Among renewable energy sources, it’s wind energy that remains the leading renewable technology, which generated 1,870 TWh in 2021, which is nearly the same as all other non-hydro renewables combined. In 2021, wind power generation increased by a record 273 TWh, accounting for 17 percent annual growth. It was made possible by boosting wind power capacity, which grew by 93 GW in 2021, 113 GW in 2020 and 59 GW in 2019.
In 2021, of the 837 GW of installed wind capacity, 93 percent were onshore, and the remaining 7 percent were offshore wind farms. Onshore wind power has been used in 115 countries worldwide, while offshore wind power has been installed in 19 countries. Offshore generation is expected to increase in the coming years since more countries are developing their first offshore wind farms.
In 2021, China accounted for nearly 70 percent of the wind generation increase, followed by the U.S. at 14 percent and Brazil at 7 percent. Other leading installers were Vietnam, UK, Sweden, Turkey, Germany, India, and France. In the European Union, despite near-record capacity growth in 2020 and 2021, wind power generation dropped 3 percent in 2021, mainly due to unusually long periods of light wind.
The leaders of wind turbines’ exports are Denmark and Germany, as well as the Netherlands and Spain. They accounted for more than three-quarters of the world’s exports in 2020. Chinese firms have increased their share of the market despite having to confront various trade barriers, such as rising tariff rates from 7.5 percent in 2017 to 13.8 percent on average in 2020.
Wind turbines spin at a wind park near Weissenfels, Germany, September 21, 2022. /CFP
From 2010 to 2021, the total installed capacity of wind farms has risen from 178 GW to 837 GW. It was due to the global levelized cost of electricity (LCOE) of newly-commissioned onshore wind projects dropping 68 percent, from $0.102/kWh to $0.033/kWh. And the LCOE for offshore wind projects decreased from $0.188/kWh to $0.075/kWh, i.e., it fell by 60 percent. Last year, the cost of electricity from new onshore and offshore wind projects fell by 15 and 13 percent respectively, compared to the year earlier.

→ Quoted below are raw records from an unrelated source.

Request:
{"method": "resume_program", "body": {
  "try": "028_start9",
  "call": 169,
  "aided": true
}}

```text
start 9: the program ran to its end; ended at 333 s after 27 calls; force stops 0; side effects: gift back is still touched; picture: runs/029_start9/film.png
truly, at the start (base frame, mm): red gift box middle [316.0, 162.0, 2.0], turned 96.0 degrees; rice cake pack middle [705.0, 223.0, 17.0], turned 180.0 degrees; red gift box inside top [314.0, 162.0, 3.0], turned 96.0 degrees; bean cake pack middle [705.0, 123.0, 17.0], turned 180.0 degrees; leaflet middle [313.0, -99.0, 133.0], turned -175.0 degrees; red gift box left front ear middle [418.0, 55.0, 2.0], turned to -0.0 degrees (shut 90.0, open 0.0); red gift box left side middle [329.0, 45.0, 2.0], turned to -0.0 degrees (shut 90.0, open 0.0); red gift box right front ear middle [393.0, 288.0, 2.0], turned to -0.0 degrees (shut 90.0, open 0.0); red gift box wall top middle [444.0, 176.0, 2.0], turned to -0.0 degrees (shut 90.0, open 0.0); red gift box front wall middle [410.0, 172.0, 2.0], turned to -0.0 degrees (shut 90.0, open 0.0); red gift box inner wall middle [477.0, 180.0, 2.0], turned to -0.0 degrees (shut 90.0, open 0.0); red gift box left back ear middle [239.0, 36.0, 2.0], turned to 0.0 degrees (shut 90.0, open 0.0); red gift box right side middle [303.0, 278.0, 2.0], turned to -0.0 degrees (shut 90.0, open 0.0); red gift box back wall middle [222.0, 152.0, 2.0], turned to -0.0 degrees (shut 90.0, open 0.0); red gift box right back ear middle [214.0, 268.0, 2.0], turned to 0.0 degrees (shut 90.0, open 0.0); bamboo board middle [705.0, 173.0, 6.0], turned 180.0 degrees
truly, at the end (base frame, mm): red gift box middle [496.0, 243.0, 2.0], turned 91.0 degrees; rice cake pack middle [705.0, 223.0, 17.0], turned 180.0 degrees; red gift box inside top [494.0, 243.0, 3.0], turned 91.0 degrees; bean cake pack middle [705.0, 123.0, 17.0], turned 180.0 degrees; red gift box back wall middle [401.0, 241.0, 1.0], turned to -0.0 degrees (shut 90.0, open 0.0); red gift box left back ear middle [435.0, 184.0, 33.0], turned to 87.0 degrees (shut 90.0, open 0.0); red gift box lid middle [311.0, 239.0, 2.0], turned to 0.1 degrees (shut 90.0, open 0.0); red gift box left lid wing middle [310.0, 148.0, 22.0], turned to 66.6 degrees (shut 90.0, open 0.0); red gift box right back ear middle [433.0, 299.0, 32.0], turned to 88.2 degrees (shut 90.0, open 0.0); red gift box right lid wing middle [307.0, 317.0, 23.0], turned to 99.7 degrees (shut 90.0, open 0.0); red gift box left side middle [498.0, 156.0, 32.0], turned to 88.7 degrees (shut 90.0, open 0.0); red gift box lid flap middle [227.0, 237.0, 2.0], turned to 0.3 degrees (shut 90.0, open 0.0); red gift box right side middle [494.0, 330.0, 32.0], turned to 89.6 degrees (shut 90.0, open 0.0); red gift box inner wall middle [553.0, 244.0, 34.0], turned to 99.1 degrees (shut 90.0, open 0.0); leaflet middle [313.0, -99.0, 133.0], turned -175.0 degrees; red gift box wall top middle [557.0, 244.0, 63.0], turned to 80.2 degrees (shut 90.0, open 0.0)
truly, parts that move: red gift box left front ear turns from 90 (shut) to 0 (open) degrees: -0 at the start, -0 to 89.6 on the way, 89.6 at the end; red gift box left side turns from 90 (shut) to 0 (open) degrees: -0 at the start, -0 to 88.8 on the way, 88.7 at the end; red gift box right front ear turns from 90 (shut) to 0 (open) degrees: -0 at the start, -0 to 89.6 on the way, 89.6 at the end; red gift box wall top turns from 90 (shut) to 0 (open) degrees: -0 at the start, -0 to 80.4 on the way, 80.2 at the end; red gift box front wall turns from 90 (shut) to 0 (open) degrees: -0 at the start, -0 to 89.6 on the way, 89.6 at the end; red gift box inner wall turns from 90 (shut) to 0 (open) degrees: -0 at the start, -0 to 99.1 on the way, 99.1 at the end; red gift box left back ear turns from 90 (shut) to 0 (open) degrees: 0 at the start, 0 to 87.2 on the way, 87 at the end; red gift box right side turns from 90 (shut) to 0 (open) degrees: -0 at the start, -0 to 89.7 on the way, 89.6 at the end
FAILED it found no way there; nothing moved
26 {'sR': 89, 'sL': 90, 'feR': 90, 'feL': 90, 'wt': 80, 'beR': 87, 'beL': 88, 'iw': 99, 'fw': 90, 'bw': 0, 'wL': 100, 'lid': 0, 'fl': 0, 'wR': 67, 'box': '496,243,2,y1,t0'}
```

In 2021, the global-weighted installed cost of newly commissioned onshore wind projects fell from $2,042/kW in 2010 to $1,325/kW, and offshore ones from $4,876/kW to $2,858/kW. The declines were driven by falling turbine prices, increased capacity and economies of scale. The supply chains were more competitive, and capital costs were falling. Technological upgrades, such as higher hub heights, more giant turbines and swept blade areas, mean that today’s wind turbines can achieve higher power in the same wind site than their smaller predecessors. In 2021, the proportion of new deployments in China decreased while the proportion of areas with excellent wind resources grew.
While Europe added about 3 GW of new capacity, a figure similar to the increase in 2020, China added an unprecedented 17.4 GW. Over the past two years, China accounted for 50 percent of new capacity in 2020 and 82 percent in 2021.
Nonetheless to meet the net-zero emissions targets by 2050, around 7,900 TWh of wind power would need to be generated by 2030, which translates into an increase in average annual capacity growth to almost 250 GW, nearly three times the growth achieved in 2021. There’s a severe lag in introducing new wind power facilities, which can be attributed to tight regulations over issuing permits to build onshore wind turbines and reducing the cost of offshore ones. The governments of the world’s leading powers should prioritize technological development, lifting restrictions on global trade and easing regulatory barriers to the design and construction of wind farms and installations. Wind as there is enough of it on our planet can help to achieve carbon neutrality on schedule.
Djoomart Otorbaev
Djoomart Otorbaev is the former prime minister of the Kyrgyz Republic, a distinguished professor of the Belt and Road School of Beijing Normal University, and a member of the Nizami Ganjavi International Center. The article reflects the author’s views and not necessarily those of CGTN.